Enterprise And Energy Transfer Join To Develop Crude Pipeline From Cushing To Gulf Coast, Service Expected In 2012

April 2011 Vol. 238 No. 4

Enterprise Products Partners L.P. and Energy Transfer Partners, L.P. announced April 26 that they have agreed to form a 50/50 joint venture to design and construct a crude oil pipeline from Cushing, Oklahoma to Houston.

The project would allow greater access to the United States Gulf Coast-area refining complex and add approximately 500,000 barrels of storage capacity at new facilities to be constructed and owned by the joint venture at Enterprise’s new Houston crude oil terminal. The pipeline would provide an outlet for more than 400,000 barrels per day of crude oil supplies that are currently stranded at the Cushing hub and priced at a substantial discount to imported crude oil on the Gulf Coast. The pipeline would also give refiners on the Gulf Coast improved access to growing supplies of domestic crude oil production and an alternative to higher priced crude oil imports, which represent their largest source of supply.

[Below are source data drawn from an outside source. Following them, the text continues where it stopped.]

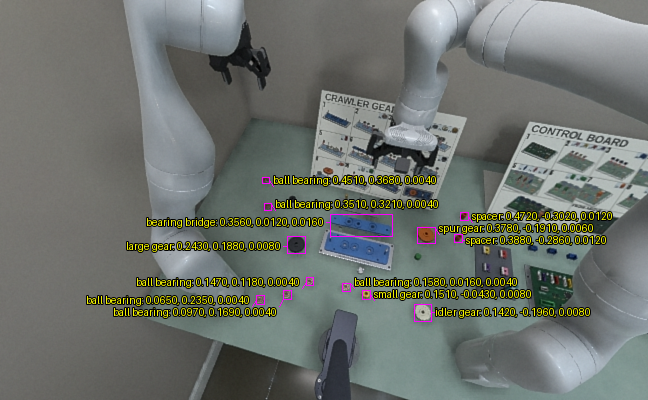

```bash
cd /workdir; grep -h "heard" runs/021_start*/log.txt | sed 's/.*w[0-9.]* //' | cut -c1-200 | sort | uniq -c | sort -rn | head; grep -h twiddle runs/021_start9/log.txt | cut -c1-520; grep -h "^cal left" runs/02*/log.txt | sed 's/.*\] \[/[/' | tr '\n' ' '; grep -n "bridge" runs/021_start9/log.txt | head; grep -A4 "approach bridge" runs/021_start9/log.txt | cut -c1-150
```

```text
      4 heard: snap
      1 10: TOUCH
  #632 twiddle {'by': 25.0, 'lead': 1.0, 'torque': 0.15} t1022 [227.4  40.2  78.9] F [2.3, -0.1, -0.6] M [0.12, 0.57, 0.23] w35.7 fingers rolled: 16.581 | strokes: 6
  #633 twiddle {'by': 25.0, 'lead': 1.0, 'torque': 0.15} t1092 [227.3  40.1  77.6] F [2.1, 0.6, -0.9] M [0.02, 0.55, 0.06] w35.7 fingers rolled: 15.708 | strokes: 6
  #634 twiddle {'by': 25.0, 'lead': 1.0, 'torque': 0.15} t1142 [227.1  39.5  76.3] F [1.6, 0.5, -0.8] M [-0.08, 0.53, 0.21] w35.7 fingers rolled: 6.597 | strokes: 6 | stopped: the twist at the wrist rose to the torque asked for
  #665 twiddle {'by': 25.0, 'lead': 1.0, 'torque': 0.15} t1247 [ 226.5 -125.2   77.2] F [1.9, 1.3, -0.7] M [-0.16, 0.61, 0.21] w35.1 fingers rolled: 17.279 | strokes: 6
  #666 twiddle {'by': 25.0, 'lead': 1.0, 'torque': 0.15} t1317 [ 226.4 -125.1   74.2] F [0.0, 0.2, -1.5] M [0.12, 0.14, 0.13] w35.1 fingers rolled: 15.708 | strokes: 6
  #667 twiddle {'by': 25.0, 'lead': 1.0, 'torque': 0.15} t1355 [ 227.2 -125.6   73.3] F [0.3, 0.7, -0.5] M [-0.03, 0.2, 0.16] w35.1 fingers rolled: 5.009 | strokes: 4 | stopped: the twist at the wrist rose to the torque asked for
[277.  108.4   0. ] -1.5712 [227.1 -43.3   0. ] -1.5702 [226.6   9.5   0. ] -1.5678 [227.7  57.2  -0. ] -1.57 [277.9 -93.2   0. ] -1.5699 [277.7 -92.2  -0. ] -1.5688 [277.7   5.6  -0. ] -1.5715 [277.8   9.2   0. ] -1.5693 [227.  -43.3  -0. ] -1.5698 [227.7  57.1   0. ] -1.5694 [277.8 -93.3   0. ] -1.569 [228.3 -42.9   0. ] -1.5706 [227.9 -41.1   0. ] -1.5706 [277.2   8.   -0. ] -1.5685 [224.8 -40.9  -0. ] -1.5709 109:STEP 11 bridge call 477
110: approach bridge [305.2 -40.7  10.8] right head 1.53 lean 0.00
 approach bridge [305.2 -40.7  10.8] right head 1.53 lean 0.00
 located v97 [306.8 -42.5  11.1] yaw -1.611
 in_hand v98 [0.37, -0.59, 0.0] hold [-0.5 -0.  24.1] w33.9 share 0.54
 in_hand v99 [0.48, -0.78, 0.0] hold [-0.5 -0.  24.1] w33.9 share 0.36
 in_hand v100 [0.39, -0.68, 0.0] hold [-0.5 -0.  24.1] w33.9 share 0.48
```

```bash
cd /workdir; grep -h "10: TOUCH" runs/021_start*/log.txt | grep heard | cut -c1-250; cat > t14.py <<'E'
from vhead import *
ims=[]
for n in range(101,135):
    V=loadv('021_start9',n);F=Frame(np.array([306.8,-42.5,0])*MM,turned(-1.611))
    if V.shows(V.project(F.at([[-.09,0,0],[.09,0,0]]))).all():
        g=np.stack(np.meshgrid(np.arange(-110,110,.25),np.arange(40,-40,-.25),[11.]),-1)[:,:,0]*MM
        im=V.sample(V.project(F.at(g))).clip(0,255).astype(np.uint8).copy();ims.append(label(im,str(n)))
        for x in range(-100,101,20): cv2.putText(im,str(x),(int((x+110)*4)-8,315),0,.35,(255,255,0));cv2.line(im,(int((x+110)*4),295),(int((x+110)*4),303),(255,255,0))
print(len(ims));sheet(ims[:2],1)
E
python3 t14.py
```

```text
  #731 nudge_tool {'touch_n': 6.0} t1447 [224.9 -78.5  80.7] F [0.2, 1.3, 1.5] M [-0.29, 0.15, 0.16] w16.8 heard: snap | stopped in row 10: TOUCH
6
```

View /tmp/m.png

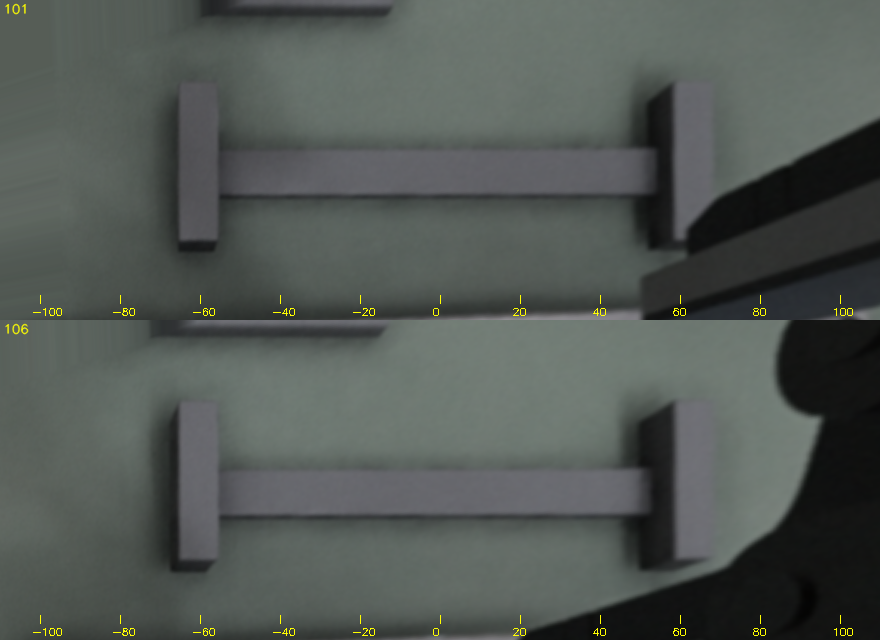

U.S. Midcontinent crude oil supplies have been growing rapidly and are expected to continue to grow with the development of shale plays and increasing Canadian crude oil production. These supplies are accumulating in Cushing, which lacks southbound pipeline capacity to the largest U.S. crude oil market on the Gulf Coast. The glut of crude oil supplies in Cushing has resulted in Cushing barrels trading at a substantial discount to the price of crude oil on the Gulf Coast, most of which is imported by ship from foreign producers. Over the past three months, Cushing crude oil (West Texas Intermediate) has been trading at an average discount of approximately $12.57 per barrel and $10.54 per barrel to Louisiana Light Sweet and Brent crude oil, respectively.

Utilizing new and existing pipelines, the 584-mile project would originate at Enterprise’s 3.1 million barrel crude oil storage facility in Cushing. Enterprise and Energy Transfer would each contribute existing assets to the joint venture, including Energy Transfer’s 240-mile, 24-inch diameter natural gas pipeline in East Texas, which would comprise approximately 40 percent of the proposed system. By utilizing infrastructure already in place and following existing pipeline right-of-ways for the 354 miles of new construction, the joint venture partners expect the pipeline to be in service much sooner than laying new pipe only. The terminus of the pipeline would be at Enterprise’s ECHO crude oil storage and terminal facility in southeast Harris County, Texas. The ECHO crude oil terminal would offer access to major Texas Gulf Coast refining centers in Texas City, Pasadena/Deer Park, Baytown and on the Houston Ship Channel.

Subject to sufficient commitments from shippers and the required regulatory approvals, the new pipeline is expected to begin service in the fourth quarter of 2012. The joint venture partners would share commercial responsibilities, with an Integrated Project Team responsible for construction of the pipeline and Enterprise serving as operator.

Both companies expressed pleasure with the agreement. Michael A. Creel, president and chief executive officer of Enterprise’s general partner, said that he expected to have “firm, long-term commitments in place for the available capacity” within 60 days.